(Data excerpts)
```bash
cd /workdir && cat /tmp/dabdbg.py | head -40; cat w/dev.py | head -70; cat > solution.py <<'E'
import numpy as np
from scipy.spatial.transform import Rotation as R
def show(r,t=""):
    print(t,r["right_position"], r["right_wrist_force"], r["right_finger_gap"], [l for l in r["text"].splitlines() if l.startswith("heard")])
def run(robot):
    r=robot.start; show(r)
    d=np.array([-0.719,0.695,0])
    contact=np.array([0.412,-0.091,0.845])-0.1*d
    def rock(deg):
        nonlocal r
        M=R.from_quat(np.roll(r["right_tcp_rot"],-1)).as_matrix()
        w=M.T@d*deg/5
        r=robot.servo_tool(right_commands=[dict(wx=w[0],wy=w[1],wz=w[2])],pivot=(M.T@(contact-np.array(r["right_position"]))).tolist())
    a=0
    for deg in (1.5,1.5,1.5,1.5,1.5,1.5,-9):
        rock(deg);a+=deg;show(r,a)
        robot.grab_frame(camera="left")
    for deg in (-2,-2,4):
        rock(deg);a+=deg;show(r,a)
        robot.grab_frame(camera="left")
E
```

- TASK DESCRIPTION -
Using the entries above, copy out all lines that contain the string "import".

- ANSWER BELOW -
import numpy as np
from scipy.spatial.transform import Rotation as R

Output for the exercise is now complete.